According to Hamptons, 26 per cent of all rental income in the UK goes towards mortgage interest, which is up from a low of 17 per cent in January last year. Meanwhile, the average mortgaged landlord paid 37 per cent of their rental income on mortgage interest in August, up from a low of 24 per cent of November 2021.

Hamptons said if average rates on outstanding landlord mortgages rose to four per cent, around 43 per cent of rental income would be spent on interest and at five per cent, this would rise to 54 per cent.

With average rates of six per cent, this would mean landlords spend 64 per cent of rental income on mortgage interest payments.

Aneisha Beveridge, head of research at Hamptons, said: “With mortgage interest often landlords’ largest cost, the pace at which rates have risen has squeezed investors. Even if there are no further rate hikes by the Bank of England, we could see the amount of mortgage interest paid by landlords exceed £20bn over the next two years.

“This has the potential to eat up just over half the amount mortgaged landlords receive in rent. For some investors, this will be unaffordable, and they will likely bow out, keeping upward pressure on rents.”


Average rents rise at record rate

The average cost of a newly let property rose by 11.7 per cent annually in September, which was the second fastest increase on record.
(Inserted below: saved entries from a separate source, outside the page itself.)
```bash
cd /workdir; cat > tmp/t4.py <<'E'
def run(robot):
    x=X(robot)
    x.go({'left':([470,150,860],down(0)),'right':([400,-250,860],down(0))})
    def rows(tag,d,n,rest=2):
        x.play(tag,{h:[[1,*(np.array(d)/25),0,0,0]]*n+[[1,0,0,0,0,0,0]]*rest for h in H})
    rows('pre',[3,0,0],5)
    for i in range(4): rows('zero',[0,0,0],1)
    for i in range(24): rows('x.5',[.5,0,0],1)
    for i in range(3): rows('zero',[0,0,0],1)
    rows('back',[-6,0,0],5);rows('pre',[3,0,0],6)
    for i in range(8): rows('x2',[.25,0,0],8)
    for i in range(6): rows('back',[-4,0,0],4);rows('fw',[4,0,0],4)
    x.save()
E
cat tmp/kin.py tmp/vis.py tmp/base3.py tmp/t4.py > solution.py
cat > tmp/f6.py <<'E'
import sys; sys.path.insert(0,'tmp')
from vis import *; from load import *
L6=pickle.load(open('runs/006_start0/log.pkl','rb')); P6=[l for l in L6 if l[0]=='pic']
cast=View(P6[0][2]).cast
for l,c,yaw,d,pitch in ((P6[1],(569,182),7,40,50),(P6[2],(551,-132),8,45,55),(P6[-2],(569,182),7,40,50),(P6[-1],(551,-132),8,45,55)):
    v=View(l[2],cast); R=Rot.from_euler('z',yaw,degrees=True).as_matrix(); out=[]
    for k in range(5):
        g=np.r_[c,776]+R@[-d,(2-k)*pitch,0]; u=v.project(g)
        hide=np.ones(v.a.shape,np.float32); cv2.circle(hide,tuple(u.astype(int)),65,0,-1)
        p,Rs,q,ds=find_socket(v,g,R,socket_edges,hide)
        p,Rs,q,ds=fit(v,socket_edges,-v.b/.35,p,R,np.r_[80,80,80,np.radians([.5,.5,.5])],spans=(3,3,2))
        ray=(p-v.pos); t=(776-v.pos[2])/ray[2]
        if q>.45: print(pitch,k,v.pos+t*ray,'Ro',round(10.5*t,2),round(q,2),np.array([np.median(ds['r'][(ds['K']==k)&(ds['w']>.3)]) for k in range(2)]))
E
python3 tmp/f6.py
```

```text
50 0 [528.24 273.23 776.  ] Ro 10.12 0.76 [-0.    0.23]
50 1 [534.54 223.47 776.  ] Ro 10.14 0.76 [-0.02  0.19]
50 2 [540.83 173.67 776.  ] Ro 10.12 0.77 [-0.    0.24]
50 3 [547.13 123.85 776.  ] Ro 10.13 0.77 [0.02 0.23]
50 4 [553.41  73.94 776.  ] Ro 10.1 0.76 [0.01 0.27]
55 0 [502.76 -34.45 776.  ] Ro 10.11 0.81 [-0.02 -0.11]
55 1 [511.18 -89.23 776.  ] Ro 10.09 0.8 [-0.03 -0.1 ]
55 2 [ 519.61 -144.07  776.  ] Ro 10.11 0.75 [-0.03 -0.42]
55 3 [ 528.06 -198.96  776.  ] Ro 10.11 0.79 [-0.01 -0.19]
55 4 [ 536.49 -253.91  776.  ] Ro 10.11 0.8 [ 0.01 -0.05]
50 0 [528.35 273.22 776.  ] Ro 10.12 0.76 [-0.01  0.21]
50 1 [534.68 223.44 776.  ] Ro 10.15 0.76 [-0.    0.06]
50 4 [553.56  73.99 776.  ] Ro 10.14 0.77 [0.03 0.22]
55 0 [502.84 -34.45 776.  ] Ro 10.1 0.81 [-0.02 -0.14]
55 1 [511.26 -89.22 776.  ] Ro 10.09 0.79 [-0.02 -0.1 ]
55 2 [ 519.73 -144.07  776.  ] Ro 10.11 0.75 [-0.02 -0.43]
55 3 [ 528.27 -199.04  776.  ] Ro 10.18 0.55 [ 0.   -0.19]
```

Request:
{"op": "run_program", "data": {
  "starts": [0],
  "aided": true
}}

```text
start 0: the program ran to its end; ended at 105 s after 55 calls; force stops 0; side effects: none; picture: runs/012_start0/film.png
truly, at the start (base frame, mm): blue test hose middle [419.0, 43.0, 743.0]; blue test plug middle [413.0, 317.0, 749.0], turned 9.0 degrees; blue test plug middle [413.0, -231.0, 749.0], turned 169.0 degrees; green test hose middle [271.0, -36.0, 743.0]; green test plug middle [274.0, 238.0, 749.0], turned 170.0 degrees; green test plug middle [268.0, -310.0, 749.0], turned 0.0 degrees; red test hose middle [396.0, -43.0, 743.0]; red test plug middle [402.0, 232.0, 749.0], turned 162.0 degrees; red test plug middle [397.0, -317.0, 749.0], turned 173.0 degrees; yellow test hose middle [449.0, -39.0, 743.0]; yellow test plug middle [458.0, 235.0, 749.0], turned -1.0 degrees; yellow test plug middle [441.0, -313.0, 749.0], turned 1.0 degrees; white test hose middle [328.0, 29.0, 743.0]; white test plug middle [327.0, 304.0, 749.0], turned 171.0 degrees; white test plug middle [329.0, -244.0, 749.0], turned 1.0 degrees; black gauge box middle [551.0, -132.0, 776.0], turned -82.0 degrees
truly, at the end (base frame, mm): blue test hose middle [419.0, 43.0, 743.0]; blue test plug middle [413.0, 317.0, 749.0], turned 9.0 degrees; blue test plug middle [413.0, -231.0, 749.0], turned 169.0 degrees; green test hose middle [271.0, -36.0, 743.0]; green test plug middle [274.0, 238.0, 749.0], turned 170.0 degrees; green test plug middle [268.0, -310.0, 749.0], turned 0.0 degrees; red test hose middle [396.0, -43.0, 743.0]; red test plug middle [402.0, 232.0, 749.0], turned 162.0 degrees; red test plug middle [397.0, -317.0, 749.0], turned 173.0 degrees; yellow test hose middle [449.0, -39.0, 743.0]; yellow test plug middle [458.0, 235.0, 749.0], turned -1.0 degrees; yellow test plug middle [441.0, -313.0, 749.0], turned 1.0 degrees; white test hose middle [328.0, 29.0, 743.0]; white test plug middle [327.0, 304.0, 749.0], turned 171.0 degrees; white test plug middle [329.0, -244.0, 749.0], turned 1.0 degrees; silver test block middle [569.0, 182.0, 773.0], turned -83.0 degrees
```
The average rent rose to £1,325 per month, up from £1,186 a year ago.

Rents are rising faster in London, Hamptons said, with the average cost jumping by 15.7 per cent or £322 a month when compared to last year.

Nationally, most regions recorded rental rises in the double digits.


Decline in rental homes

Hamptons noted that although mortgage debt held by landlords increased by 43 per cent between March 2015 and November 2021, over that time, there was just a four per cent rise in the number of rented homes.

The firm said this suggested that landlords were not borrowing to buy more properties.

Beveridge added: “A decade of cheap money and rising house prices encouraged many landlords to remortgage and extract cash out of their buy-to-let when remortgaging. Our analysis suggests that most of this money wasn’t reinvested back into buying rental homes and was invested elsewhere or used to help their children buy their first home.

“Rising rates will reverse this flow of finance, pulling cash out of the economy and back into the housing market as investors look to pay down their debt instead.”